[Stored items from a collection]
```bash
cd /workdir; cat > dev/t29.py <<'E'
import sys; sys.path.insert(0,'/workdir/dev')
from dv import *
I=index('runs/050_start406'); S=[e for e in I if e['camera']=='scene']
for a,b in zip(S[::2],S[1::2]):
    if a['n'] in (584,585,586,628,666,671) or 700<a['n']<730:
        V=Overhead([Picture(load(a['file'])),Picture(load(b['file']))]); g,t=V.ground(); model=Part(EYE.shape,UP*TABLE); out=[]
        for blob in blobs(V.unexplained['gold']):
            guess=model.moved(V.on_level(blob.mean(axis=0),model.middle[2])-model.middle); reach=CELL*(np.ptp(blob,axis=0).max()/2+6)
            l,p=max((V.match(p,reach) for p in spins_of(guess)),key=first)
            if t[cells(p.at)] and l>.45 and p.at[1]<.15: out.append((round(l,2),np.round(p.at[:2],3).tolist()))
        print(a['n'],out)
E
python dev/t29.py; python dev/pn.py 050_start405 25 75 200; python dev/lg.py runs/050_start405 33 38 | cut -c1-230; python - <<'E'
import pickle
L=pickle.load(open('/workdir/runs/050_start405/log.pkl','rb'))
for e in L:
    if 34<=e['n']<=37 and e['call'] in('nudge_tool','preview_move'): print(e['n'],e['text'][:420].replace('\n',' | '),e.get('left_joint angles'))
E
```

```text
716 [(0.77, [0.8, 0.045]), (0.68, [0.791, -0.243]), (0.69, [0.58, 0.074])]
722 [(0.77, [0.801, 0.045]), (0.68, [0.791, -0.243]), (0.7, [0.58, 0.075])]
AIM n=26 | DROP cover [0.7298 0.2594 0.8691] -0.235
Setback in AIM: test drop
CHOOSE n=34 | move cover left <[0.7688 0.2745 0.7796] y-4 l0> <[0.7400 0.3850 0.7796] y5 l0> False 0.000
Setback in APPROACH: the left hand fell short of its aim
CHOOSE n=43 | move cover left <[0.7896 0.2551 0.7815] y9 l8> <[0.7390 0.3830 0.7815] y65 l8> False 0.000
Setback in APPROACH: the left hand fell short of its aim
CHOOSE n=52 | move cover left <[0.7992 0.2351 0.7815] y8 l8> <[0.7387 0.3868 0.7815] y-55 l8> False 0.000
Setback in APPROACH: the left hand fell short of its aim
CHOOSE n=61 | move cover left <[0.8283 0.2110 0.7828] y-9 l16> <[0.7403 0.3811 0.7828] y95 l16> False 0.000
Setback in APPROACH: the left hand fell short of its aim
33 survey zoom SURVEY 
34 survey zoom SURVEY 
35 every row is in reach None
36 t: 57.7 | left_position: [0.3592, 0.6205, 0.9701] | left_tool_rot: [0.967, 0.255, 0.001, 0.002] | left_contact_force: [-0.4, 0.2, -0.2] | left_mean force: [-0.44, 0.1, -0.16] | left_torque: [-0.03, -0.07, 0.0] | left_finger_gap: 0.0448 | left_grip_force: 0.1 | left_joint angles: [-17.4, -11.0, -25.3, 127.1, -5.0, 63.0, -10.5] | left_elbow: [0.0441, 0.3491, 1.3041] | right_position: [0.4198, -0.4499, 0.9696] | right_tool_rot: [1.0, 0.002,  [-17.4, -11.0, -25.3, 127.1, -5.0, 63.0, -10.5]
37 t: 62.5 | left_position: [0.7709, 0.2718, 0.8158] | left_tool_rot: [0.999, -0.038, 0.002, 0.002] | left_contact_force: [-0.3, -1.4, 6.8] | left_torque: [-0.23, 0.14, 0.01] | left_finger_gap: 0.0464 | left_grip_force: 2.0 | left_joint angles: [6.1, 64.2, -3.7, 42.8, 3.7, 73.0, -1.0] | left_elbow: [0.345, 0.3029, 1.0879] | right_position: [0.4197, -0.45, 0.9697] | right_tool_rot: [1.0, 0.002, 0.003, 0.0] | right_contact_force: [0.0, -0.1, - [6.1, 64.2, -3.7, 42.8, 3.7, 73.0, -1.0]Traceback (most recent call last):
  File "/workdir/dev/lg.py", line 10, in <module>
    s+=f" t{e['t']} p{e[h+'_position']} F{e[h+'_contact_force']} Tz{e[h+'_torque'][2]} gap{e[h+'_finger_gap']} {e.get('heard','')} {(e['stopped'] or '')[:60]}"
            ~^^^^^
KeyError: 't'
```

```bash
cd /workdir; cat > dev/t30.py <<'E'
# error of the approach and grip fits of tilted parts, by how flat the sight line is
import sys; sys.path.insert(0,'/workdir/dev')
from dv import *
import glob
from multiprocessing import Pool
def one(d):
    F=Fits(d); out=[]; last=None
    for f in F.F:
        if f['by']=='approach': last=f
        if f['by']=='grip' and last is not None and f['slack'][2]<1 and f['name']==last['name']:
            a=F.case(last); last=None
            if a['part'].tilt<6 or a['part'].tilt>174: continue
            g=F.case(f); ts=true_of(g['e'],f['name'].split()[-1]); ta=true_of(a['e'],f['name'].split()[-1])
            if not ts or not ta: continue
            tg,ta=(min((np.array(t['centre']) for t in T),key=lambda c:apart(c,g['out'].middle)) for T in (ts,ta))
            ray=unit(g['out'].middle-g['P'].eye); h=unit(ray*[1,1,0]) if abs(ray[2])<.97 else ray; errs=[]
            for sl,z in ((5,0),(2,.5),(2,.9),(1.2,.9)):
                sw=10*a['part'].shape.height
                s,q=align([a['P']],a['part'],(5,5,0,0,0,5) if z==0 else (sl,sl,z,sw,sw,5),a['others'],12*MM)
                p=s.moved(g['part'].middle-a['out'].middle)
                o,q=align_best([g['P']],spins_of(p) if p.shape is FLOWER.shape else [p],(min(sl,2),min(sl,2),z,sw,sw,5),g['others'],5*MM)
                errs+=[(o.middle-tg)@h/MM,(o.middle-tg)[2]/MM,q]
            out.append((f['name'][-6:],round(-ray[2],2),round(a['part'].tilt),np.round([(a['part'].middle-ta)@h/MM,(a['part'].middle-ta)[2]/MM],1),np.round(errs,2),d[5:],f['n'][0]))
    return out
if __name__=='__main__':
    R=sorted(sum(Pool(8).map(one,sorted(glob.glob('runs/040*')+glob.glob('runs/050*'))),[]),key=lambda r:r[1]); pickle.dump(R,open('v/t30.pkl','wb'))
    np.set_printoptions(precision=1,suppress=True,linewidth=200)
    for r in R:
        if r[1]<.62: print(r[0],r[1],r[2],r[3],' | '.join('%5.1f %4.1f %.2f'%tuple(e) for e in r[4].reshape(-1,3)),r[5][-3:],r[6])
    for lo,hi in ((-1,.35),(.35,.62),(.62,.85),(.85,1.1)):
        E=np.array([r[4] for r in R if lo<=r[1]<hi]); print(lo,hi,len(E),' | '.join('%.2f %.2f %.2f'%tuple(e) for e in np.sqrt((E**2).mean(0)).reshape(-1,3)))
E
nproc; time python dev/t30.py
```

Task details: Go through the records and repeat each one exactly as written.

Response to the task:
```bash
cd /workdir; cat > dev/t29.py <<'E'
import sys; sys.path.insert(0,'/workdir/dev')
from dv import *
I=index('runs/050_start406'); S=[e for e in I if e['camera']=='scene']
for a,b in zip(S[::2],S[1::2]):
    if a['n'] in (584,585,586,628,666,671) or 700<a['n']<730:
        V=Overhead([Picture(load(a['file'])),Picture(load(b['file']))]); g,t=V.ground(); model=Part(EYE.shape,UP*TABLE); out=[]
        for blob in blobs(V.unexplained['gold']):
            guess=model.moved(V.on_level(blob.mean(axis=0),model.middle[2])-model.middle); reach=CELL*(np.ptp(blob,axis=0).max()/2+6)
            l,p=max((V.match(p,reach) for p in spins_of(guess)),key=first)
            if t[cells(p.at)] and l>.45 and p.at[1]<.15: out.append((round(l,2),np.round(p.at[:2],3).tolist()))
        print(a['n'],out)
E
python dev/t29.py; python dev/pn.py 050_start405 25 75 200; python dev/lg.py runs/050_start405 33 38 | cut -c1-230; python - <<'E'
import pickle
L=pickle.load(open('/workdir/runs/050_start405/log.pkl','rb'))
for e in L:
    if 34<=e['n']<=37 and e['call'] in('nudge_tool','preview_move'): print(e['n'],e['text'][:420].replace('\n',' | '),e.get('left_joint angles'))
E
```

```text
716 [(0.77, [0.8, 0.045]), (0.68, [0.791, -0.243]), (0.69, [0.58, 0.074])]
722 [(0.77, [0.801, 0.045]), (0.68, [0.791, -0.243]), (0.7, [0.58, 0.075])]
AIM n=26 | DROP cover [0.7298 0.2594 0.8691] -0.235
Setback in AIM: test drop
CHOOSE n=34 | move cover left <[0.7688 0.2745 0.7796] y-4 l0> <[0.7400 0.3850 0.7796] y5 l0> False 0.000
Setback in APPROACH: the left hand fell short of its aim
CHOOSE n=43 | move cover left <[0.7896 0.2551 0.7815] y9 l8> <[0.7390 0.3830 0.7815] y65 l8> False 0.000
Setback in APPROACH: the left hand fell short of its aim
CHOOSE n=52 | move cover left <[0.7992 0.2351 0.7815] y8 l8> <[0.7387 0.3868 0.7815] y-55 l8> False 0.000
Setback in APPROACH: the left hand fell short of its aim
CHOOSE n=61 | move cover left <[0.8283 0.2110 0.7828] y-9 l16> <[0.7403 0.3811 0.7828] y95 l16> False 0.000
Setback in APPROACH: the left hand fell short of its aim
33 survey zoom SURVEY 
34 survey zoom SURVEY 
35 every row is in reach None
36 t: 57.7 | left_position: [0.3592, 0.6205, 0.9701] | left_tool_rot: [0.967, 0.255, 0.001, 0.002] | left_contact_force: [-0.4, 0.2, -0.2] | left_mean force: [-0.44, 0.1, -0.16] | left_torque: [-0.03, -0.07, 0.0] | left_finger_gap: 0.0448 | left_grip_force: 0.1 | left_joint angles: [-17.4, -11.0, -25.3, 127.1, -5.0, 63.0, -10.5] | left_elbow: [0.0441, 0.3491, 1.3041] | right_position: [0.4198, -0.4499, 0.9696] | right_tool_rot: [1.0, 0.002,  [-17.4, -11.0, -25.3, 127.1, -5.0, 63.0, -10.5]
37 t: 62.5 | left_position: [0.7709, 0.2718, 0.8158] | left_tool_rot: [0.999, -0.038, 0.002, 0.002] | left_contact_force: [-0.3, -1.4, 6.8] | left_torque: [-0.23, 0.14, 0.01] | left_finger_gap: 0.0464 | left_grip_force: 2.0 | left_joint angles: [6.1, 64.2, -3.7, 42.8, 3.7, 73.0, -1.0] | left_elbow: [0.345, 0.3029, 1.0879] | right_position: [0.4197, -0.45, 0.9697] | right_tool_rot: [1.0, 0.002, 0.003, 0.0] | right_contact_force: [0.0, -0.1, - [6.1, 64.2, -3.7, 42.8, 3.7, 73.0, -1.0]Traceback (most recent call last):
  File "/workdir/dev/lg.py", line 10, in <module>
    s+=f" t{e['t']} p{e[h+'_position']} F{e[h+'_contact_force']} Tz{e[h+'_torque'][2]} gap{e[h+'_finger_gap']} {e.get('heard','')} {(e['stopped'] or '')[:60]}"
            ~^^^^^
KeyError: 't'
```

```bash
cd /workdir; cat > dev/t30.py <<'E'
# error of the approach and grip fits of tilted parts, by how flat the sight line is
import sys; sys.path.insert(0,'/workdir/dev')
from dv import *
import glob
from multiprocessing import Pool
def one(d):
    F=Fits(d); out=[]; last=None
    for f in F.F:
        if f['by']=='approach': last=f
        if f['by']=='grip' and last is not None and f['slack'][2]<1 and f['name']==last['name']:
            a=F.case(last); last=None
            if a['part'].tilt<6 or a['part'].tilt>174: continue
            g=F.case(f); ts=true_of(g['e'],f['name'].split()[-1]); ta=true_of(a['e'],f['name'].split()[-1])
            if not ts or not ta: continue
            tg,ta=(min((np.array(t['centre']) for t in T),key=lambda c:apart(c,g['out'].middle)) for T in (ts,ta))
            ray=unit(g['out'].middle-g['P'].eye); h=unit(ray*[1,1,0]) if abs(ray[2])<.97 else ray; errs=[]
            for sl,z in ((5,0),(2,.5),(2,.9),(1.2,.9)):
                sw=10*a['part'].shape.height
                s,q=align([a['P']],a['part'],(5,5,0,0,0,5) if z==0 else (sl,sl,z,sw,sw,5),a['others'],12*MM)
                p=s.moved(g['part'].middle-a['out'].middle)
                o,q=align_best([g['P']],spins_of(p) if p.shape is FLOWER.shape else [p],(min(sl,2),min(sl,2),z,sw,sw,5),g['others'],5*MM)
                errs+=[(o.middle-tg)@h/MM,(o.middle-tg)[2]/MM,q]
            out.append((f['name'][-6:],round(-ray[2],2),round(a['part'].tilt),np.round([(a['part'].middle-ta)@h/MM,(a['part'].middle-ta)[2]/MM],1),np.round(errs,2),d[5:],f['n'][0]))
    return out
if __name__=='__main__':
    R=sorted(sum(Pool(8).map(one,sorted(glob.glob('runs/040*')+glob.glob('runs/050*'))),[]),key=lambda r:r[1]); pickle.dump(R,open('v/t30.pkl','wb'))
    np.set_printoptions(precision=1,suppress=True,linewidth=200)
    for r in R:
        if r[1]<.62: print(r[0],r[1],r[2],r[3],' | '.join('%5.1f %4.1f %.2f'%tuple(e) for e in r[4].reshape(-1,3)),r[5][-3:],r[6])
    for lo,hi in ((-1,.35),(.35,.62),(.62,.85),(.85,1.1)):
        E=np.array([r[4] for r in R if lo<=r[1]<hi]); print(lo,hi,len(E),' | '.join('%.2f %.2f %.2f'%tuple(e) for e in np.sqrt((E**2).mean(0)).reshape(-1,3)))
E
nproc; time python dev/t30.py
```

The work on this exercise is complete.